Dans le cadre de ses confidences funestes, l’homme a mentionné qu’il allait moudre un champignon toxique, puis le dissimuler dans un thé qu’il ferait boire à son ancienne conjointe. 

« Ça va prendre 48 heures avant que ça fasse effet. Elle va avoir une diarrhée pis des vomissements intenses.
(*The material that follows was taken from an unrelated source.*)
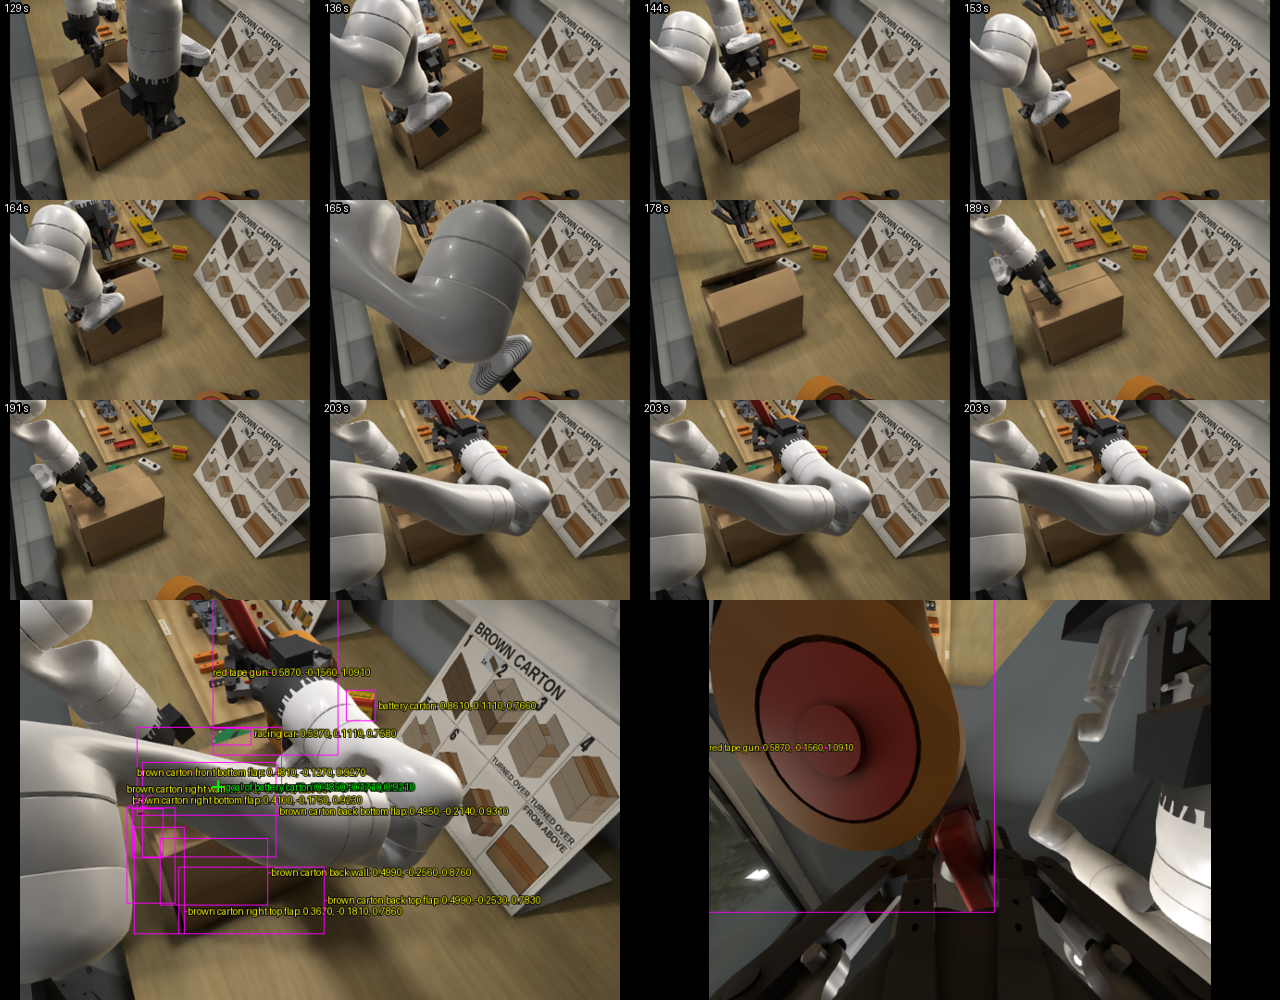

Sept jours plus tard, les enfants vont être revenus chez nous et elle va fucking mourir », dit-il sur l’enregistrement saisi par les policiers. 

Des scénarios de tortures

Bouffard-Carrier a, par la suite, confié qu’il fantasmait sur des scénarios de tortures où il traitait son ex « comme une chienne ». 

« Une personne malsaine de même devrait être rabaissée au plus bas niveau et je n’aurai même pas honte, plus tard, de dire aux enfants : oui, c’est moi qui ai tué votre mère », a finalement ajouté l’homme.

Après avoir hésité, l’amie a choisi de dénoncer la situation aux policiers qui ont procédé à l’arrestation de Bouffard-Carrier, un individu sans antécédents judiciaires.

Ils ont également prévenu l’ancienne conjointe qui a déclaré « avoir très peur pour sa sécurité ». « Elle dit de son ancien conjoint qu’il s’agit d’un homme méfiant et isolé ayant des problèmes d’agressivité », a ajouté le poursuivant.  

En raison du « cocktail homicidaire » devant lequel il s’est retrouvé, le juge Christian Boulet a conclu que la Couronne s’était déchargée de son fardeau, et il a refusé de remettre l’homme en liberté.